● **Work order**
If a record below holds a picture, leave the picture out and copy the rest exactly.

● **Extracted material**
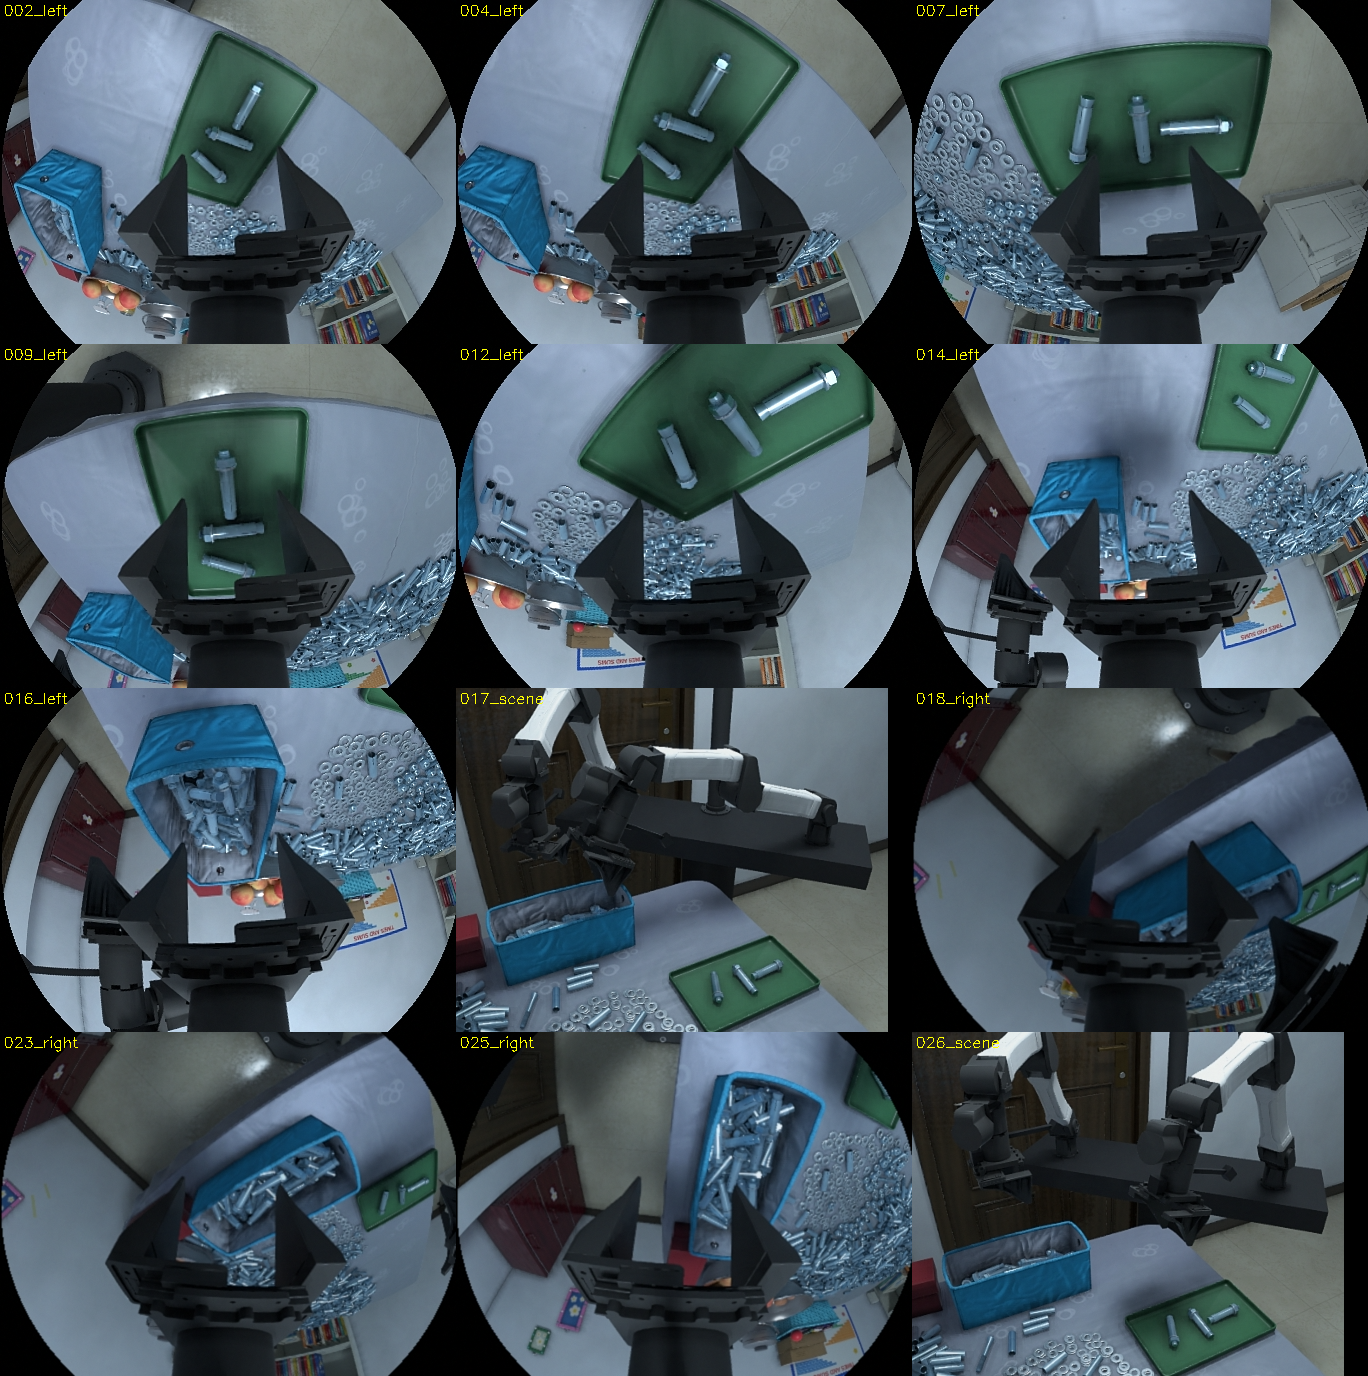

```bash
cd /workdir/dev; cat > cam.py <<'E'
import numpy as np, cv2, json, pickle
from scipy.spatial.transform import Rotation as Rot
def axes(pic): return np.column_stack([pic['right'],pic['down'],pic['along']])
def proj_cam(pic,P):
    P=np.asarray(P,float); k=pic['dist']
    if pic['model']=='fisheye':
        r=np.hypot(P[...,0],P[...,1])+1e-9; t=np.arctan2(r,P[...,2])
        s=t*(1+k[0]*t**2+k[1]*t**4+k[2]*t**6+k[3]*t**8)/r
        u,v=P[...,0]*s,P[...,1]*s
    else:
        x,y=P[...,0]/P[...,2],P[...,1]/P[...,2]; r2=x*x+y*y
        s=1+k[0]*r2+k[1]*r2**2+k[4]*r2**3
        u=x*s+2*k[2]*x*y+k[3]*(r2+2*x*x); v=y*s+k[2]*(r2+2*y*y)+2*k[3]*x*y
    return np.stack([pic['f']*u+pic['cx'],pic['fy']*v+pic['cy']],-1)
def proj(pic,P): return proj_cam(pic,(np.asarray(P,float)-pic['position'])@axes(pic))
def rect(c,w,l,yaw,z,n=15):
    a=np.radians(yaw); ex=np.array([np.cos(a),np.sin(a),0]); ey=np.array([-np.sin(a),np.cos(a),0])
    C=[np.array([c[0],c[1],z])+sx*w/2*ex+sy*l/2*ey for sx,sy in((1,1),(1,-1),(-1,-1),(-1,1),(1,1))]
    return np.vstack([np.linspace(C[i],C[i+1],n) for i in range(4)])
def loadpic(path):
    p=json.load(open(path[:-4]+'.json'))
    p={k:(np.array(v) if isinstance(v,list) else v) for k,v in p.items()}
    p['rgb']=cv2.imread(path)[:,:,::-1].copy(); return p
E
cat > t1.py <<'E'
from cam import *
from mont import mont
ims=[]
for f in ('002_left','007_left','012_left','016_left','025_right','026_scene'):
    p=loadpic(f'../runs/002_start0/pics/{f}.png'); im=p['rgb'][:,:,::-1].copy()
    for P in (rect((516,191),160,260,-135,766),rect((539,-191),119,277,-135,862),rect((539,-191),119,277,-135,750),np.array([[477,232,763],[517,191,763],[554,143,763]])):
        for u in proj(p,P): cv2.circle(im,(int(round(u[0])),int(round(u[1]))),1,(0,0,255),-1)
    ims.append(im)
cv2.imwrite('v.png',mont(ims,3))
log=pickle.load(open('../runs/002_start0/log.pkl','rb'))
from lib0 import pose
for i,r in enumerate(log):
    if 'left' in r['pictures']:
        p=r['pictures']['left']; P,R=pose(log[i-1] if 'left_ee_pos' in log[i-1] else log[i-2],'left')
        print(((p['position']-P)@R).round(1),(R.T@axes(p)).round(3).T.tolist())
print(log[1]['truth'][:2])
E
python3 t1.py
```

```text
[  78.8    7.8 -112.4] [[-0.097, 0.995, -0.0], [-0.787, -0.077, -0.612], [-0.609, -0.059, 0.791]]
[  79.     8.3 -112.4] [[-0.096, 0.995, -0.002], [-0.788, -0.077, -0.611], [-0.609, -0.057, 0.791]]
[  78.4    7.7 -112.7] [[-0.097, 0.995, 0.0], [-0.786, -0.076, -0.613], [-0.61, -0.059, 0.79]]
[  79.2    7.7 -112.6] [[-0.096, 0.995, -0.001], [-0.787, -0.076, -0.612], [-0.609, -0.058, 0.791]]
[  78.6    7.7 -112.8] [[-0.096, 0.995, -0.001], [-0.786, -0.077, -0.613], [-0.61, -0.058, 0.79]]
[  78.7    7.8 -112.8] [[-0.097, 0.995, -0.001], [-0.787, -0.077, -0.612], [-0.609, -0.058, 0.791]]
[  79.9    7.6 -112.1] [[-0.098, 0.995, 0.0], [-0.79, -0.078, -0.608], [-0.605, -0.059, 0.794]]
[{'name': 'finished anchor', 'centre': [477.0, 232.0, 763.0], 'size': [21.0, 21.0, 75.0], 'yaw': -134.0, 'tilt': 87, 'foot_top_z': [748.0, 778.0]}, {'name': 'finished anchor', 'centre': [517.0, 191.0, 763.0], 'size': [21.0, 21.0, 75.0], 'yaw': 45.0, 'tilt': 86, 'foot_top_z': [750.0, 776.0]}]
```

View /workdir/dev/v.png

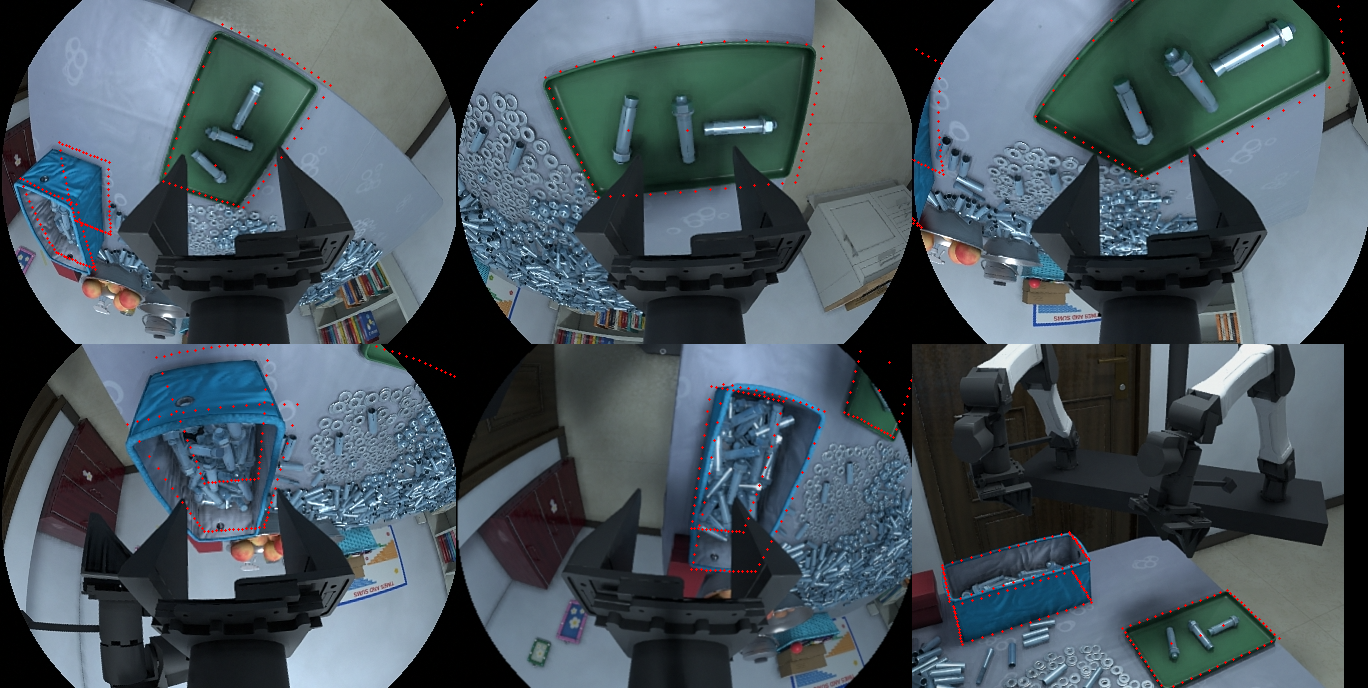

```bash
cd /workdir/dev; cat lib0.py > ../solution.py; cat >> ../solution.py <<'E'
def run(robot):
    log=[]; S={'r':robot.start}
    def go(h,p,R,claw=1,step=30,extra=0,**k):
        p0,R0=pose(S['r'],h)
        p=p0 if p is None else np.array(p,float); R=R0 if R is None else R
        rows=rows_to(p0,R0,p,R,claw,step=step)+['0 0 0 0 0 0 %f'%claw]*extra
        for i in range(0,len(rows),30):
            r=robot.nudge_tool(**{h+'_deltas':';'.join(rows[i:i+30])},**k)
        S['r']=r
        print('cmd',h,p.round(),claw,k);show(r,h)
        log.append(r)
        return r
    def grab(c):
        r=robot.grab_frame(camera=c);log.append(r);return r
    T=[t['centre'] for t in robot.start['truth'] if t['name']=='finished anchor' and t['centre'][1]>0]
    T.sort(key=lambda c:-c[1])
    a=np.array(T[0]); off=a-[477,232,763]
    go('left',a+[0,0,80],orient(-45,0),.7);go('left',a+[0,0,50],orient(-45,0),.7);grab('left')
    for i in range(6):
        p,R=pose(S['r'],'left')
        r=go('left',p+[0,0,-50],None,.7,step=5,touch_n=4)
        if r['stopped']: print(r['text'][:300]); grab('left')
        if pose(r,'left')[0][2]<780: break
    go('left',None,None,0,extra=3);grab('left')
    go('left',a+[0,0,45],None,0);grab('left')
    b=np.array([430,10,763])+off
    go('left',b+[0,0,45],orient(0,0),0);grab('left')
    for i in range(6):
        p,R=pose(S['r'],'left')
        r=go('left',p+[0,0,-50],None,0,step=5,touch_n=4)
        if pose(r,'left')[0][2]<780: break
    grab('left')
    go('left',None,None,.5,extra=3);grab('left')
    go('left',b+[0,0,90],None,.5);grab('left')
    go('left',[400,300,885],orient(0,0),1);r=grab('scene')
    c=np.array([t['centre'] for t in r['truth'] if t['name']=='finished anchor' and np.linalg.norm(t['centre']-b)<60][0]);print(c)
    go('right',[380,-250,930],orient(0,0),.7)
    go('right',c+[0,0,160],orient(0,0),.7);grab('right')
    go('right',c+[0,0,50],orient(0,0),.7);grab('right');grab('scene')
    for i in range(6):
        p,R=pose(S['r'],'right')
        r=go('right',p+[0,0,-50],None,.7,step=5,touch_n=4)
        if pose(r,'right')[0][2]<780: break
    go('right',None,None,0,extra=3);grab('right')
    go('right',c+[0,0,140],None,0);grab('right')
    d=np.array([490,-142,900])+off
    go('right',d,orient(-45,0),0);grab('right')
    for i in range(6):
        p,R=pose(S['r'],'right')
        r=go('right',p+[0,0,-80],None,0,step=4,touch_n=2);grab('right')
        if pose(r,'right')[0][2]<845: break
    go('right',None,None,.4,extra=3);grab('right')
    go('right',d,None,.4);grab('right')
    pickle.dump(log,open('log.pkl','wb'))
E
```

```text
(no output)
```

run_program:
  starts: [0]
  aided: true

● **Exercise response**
```bash
cd /workdir/dev; cat > cam.py <<'E'
import numpy as np, cv2, json, pickle
from scipy.spatial.transform import Rotation as Rot
def axes(pic): return np.column_stack([pic['right'],pic['down'],pic['along']])
def proj_cam(pic,P):
    P=np.asarray(P,float); k=pic['dist']
    if pic['model']=='fisheye':
        r=np.hypot(P[...,0],P[...,1])+1e-9; t=np.arctan2(r,P[...,2])
        s=t*(1+k[0]*t**2+k[1]*t**4+k[2]*t**6+k[3]*t**8)/r
        u,v=P[...,0]*s,P[...,1]*s
    else:
        x,y=P[...,0]/P[...,2],P[...,1]/P[...,2]; r2=x*x+y*y
        s=1+k[0]*r2+k[1]*r2**2+k[4]*r2**3
        u=x*s+2*k[2]*x*y+k[3]*(r2+2*x*x); v=y*s+k[2]*(r2+2*y*y)+2*k[3]*x*y
    return np.stack([pic['f']*u+pic['cx'],pic['fy']*v+pic['cy']],-1)
def proj(pic,P): return proj_cam(pic,(np.asarray(P,float)-pic['position'])@axes(pic))
def rect(c,w,l,yaw,z,n=15):
    a=np.radians(yaw); ex=np.array([np.cos(a),np.sin(a),0]); ey=np.array([-np.sin(a),np.cos(a),0])
    C=[np.array([c[0],c[1],z])+sx*w/2*ex+sy*l/2*ey for sx,sy in((1,1),(1,-1),(-1,-1),(-1,1),(1,1))]
    return np.vstack([np.linspace(C[i],C[i+1],n) for i in range(4)])
def loadpic(path):
    p=json.load(open(path[:-4]+'.json'))
    p={k:(np.array(v) if isinstance(v,list) else v) for k,v in p.items()}
    p['rgb']=cv2.imread(path)[:,:,::-1].copy(); return p
E
cat > t1.py <<'E'
from cam import *
from mont import mont
ims=[]
for f in ('002_left','007_left','012_left','016_left','025_right','026_scene'):
    p=loadpic(f'../runs/002_start0/pics/{f}.png'); im=p['rgb'][:,:,::-1].copy()
    for P in (rect((516,191),160,260,-135,766),rect((539,-191),119,277,-135,862),rect((539,-191),119,277,-135,750),np.array([[477,232,763],[517,191,763],[554,143,763]])):
        for u in proj(p,P): cv2.circle(im,(int(round(u[0])),int(round(u[1]))),1,(0,0,255),-1)
    ims.append(im)
cv2.imwrite('v.png',mont(ims,3))
log=pickle.load(open('../runs/002_start0/log.pkl','rb'))
from lib0 import pose
for i,r in enumerate(log):
    if 'left' in r['pictures']:
        p=r['pictures']['left']; P,R=pose(log[i-1] if 'left_ee_pos' in log[i-1] else log[i-2],'left')
        print(((p['position']-P)@R).round(1),(R.T@axes(p)).round(3).T.tolist())
print(log[1]['truth'][:2])
E
python3 t1.py
```

```text
[  78.8    7.8 -112.4] [[-0.097, 0.995, -0.0], [-0.787, -0.077, -0.612], [-0.609, -0.059, 0.791]]
[  79.     8.3 -112.4] [[-0.096, 0.995, -0.002], [-0.788, -0.077, -0.611], [-0.609, -0.057, 0.791]]
[  78.4    7.7 -112.7] [[-0.097, 0.995, 0.0], [-0.786, -0.076, -0.613], [-0.61, -0.059, 0.79]]
[  79.2    7.7 -112.6] [[-0.096, 0.995, -0.001], [-0.787, -0.076, -0.612], [-0.609, -0.058, 0.791]]
[  78.6    7.7 -112.8] [[-0.096, 0.995, -0.001], [-0.786, -0.077, -0.613], [-0.61, -0.058, 0.79]]
[  78.7    7.8 -112.8] [[-0.097, 0.995, -0.001], [-0.787, -0.077, -0.612], [-0.609, -0.058, 0.791]]
[  79.9    7.6 -112.1] [[-0.098, 0.995, 0.0], [-0.79, -0.078, -0.608], [-0.605, -0.059, 0.794]]
[{'name': 'finished anchor', 'centre': [477.0, 232.0, 763.0], 'size': [21.0, 21.0, 75.0], 'yaw': -134.0, 'tilt': 87, 'foot_top_z': [748.0, 778.0]}, {'name': 'finished anchor', 'centre': [517.0, 191.0, 763.0], 'size': [21.0, 21.0, 75.0], 'yaw': 45.0, 'tilt': 86, 'foot_top_z': [750.0, 776.0]}]
```

View /workdir/dev/v.png


```bash
cd /workdir/dev; cat lib0.py > ../solution.py; cat >> ../solution.py <<'E'
def run(robot):
    log=[]; S={'r':robot.start}
    def go(h,p,R,claw=1,step=30,extra=0,**k):
        p0,R0=pose(S['r'],h)
        p=p0 if p is None else np.array(p,float); R=R0 if R is None else R
        rows=rows_to(p0,R0,p,R,claw,step=step)+['0 0 0 0 0 0 %f'%claw]*extra
        for i in range(0,len(rows),30):
            r=robot.nudge_tool(**{h+'_deltas':';'.join(rows[i:i+30])},**k)
        S['r']=r
        print('cmd',h,p.round(),claw,k);show(r,h)
        log.append(r)
        return r
    def grab(c):
        r=robot.grab_frame(camera=c);log.append(r);return r
    T=[t['centre'] for t in robot.start['truth'] if t['name']=='finished anchor' and t['centre'][1]>0]
    T.sort(key=lambda c:-c[1])
    a=np.array(T[0]); off=a-[477,232,763]
    go('left',a+[0,0,80],orient(-45,0),.7);go('left',a+[0,0,50],orient(-45,0),.7);grab('left')
    for i in range(6):
        p,R=pose(S['r'],'left')
        r=go('left',p+[0,0,-50],None,.7,step=5,touch_n=4)
        if r['stopped']: print(r['text'][:300]); grab('left')
        if pose(r,'left')[0][2]<780: break
    go('left',None,None,0,extra=3);grab('left')
    go('left',a+[0,0,45],None,0);grab('left')
    b=np.array([430,10,763])+off
    go('left',b+[0,0,45],orient(0,0),0);grab('left')
    for i in range(6):
        p,R=pose(S['r'],'left')
        r=go('left',p+[0,0,-50],None,0,step=5,touch_n=4)
        if pose(r,'left')[0][2]<780: break
    grab('left')
    go('left',None,None,.5,extra=3);grab('left')
    go('left',b+[0,0,90],None,.5);grab('left')
    go('left',[400,300,885],orient(0,0),1);r=grab('scene')
    c=np.array([t['centre'] for t in r['truth'] if t['name']=='finished anchor' and np.linalg.norm(t['centre']-b)<60][0]);print(c)
    go('right',[380,-250,930],orient(0,0),.7)
    go('right',c+[0,0,160],orient(0,0),.7);grab('right')
    go('right',c+[0,0,50],orient(0,0),.7);grab('right');grab('scene')
    for i in range(6):
        p,R=pose(S['r'],'right')
        r=go('right',p+[0,0,-50],None,.7,step=5,touch_n=4)
        if pose(r,'right')[0][2]<780: break
    go('right',None,None,0,extra=3);grab('right')
    go('right',c+[0,0,140],None,0);grab('right')
    d=np.array([490,-142,900])+off
    go('right',d,orient(-45,0),0);grab('right')
    for i in range(6):
        p,R=pose(S['r'],'right')
        r=go('right',p+[0,0,-80],None,0,step=4,touch_n=2);grab('right')
        if pose(r,'right')[0][2]<845: break
    go('right',None,None,.4,extra=3);grab('right')
    go('right',d,None,.4);grab('right')
    pickle.dump(log,open('log.pkl','wb'))
E
```

```text
(no output)
```

run_program:
  starts: [0]
  aided: true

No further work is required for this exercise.